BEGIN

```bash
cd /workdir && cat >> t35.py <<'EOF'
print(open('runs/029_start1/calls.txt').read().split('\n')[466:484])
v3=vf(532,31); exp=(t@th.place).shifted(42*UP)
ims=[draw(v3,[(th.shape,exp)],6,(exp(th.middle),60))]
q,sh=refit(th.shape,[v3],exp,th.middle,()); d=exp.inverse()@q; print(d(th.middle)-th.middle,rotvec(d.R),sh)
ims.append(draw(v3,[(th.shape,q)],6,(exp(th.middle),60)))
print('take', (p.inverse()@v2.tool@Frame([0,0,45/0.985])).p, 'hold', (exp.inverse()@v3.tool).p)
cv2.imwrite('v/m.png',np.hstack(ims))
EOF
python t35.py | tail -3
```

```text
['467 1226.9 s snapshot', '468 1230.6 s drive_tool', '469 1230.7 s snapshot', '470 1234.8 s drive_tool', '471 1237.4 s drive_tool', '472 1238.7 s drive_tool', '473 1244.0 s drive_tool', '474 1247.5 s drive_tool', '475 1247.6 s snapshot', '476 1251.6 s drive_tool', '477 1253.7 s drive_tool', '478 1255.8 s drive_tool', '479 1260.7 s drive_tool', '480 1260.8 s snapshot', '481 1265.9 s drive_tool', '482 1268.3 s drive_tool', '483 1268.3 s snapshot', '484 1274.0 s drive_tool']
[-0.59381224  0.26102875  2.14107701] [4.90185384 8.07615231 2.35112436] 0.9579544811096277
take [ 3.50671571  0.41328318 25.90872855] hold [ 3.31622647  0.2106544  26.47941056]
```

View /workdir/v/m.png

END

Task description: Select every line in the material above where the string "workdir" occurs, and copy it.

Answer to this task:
cd /workdir && cat >> t35.py <<'EOF'
View /workdir/v/m.png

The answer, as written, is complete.